Questa è stata la sorpresa più allucinante di tutta la quarantena. Prendi un podcast (che non conoscevo) dedicato a tematiche come meditazione, droghe, percezione di sé, morte e rinascita. Chiama Pendleton Ward (il creatore di Adventure Time) per creargli sopra una serie di immagini animate che non sempre o non del tutto sono in relazione con quanto viene detto in traccia audio. Mixa il tutto e niente… un’esperienza di pura psichedelia. Le ultime due puntate (se ci si arriva, perché è una serie “faticosa”) valgono qualsiasi cosa vista in TV negli ultimi anni. E strappano il cuore.

NEVER HAVE I EVER…

Torniamo a un teen drama, ma questa volta con la certezza che si tratti di un teen drama ben scritto. Never have I ever ha recensioni tutte positive, tipo il 100% di entusiasmoh, quindi dai. Sarà perché la protagonista (sfigata in botta per il figo della classe) è indiana, e molto della serie si basa sulla cultura indiana trapiantata in USA. O sarà perché per una volta hanno scelto attori credibili e situazioni non troppo sopra le righe. O sarà perché hanno scelto di chiamare John McEnroe e fargli fare la voce narrante (!!!). C’è un motivo per questa cosa di John McEnroe, comunque. E in effetti, nel suo genere, è una serie molto valida. Attendo con ansia la prossima stagione.

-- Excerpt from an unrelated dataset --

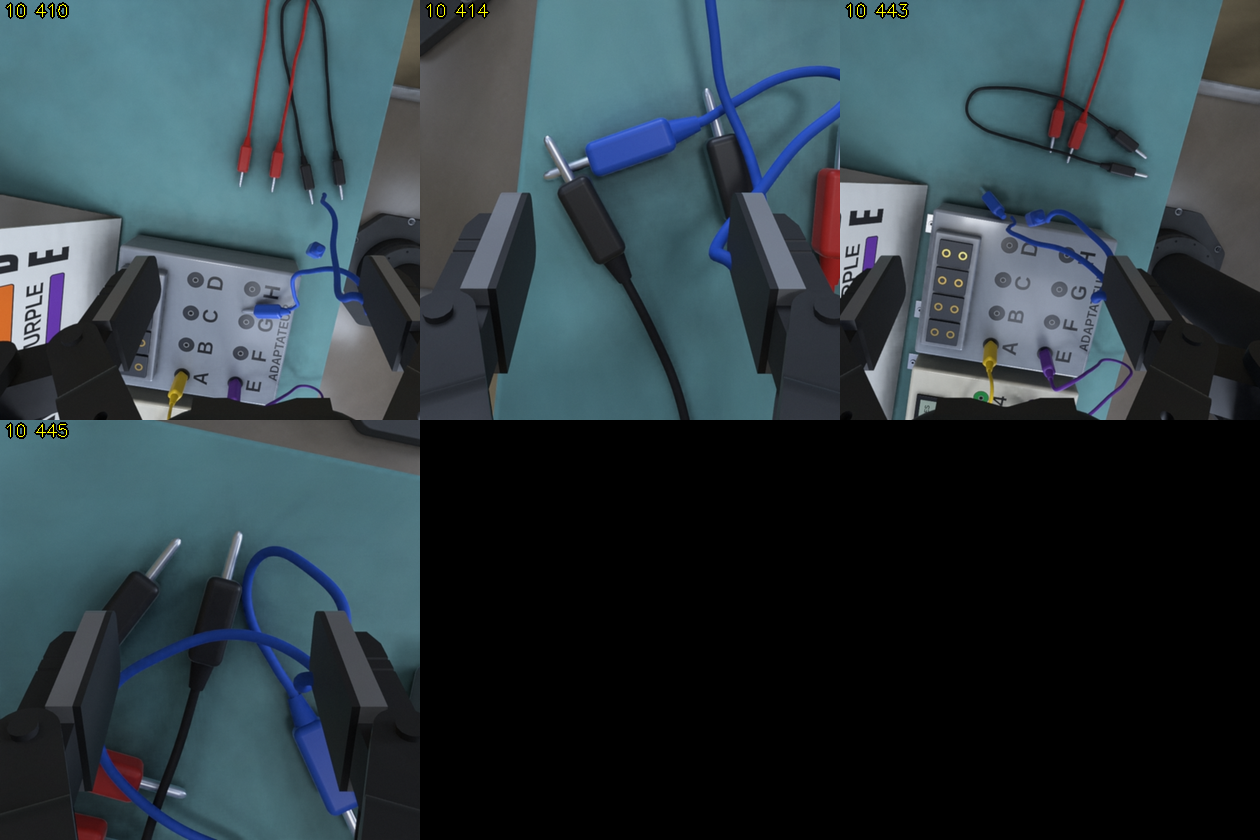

Mentre finisco di scrivere queste righe mi rendo conto che come al solito non ho saputo parlarvi di una cosa e una soltanto, e ho dovuto ficcarci dentro alcune considerazioni personali sul periodo che abbiamo vissuto negli ultimi tre mesi. Questo post è diventato quasi un diario della pandemia visto attraverso le serie TV. Ma se volete leggere veramente dei diari della pandemia, per ricordarvi quello che è successo in questi tre mesi che sono sembrati tre secoli, vi rimando a due amiche lombarde. Il diario del coronavirus di Barbara Sgarzi e Vivere nella paura di Daniela Losini sono due testimonianze vere, diverse, a volte buffe, ricche di introspezione e purtroppo anche devastanti.

E sono testimonianze che mi sono entrate nel cuore, più di qualsiasi serie TV.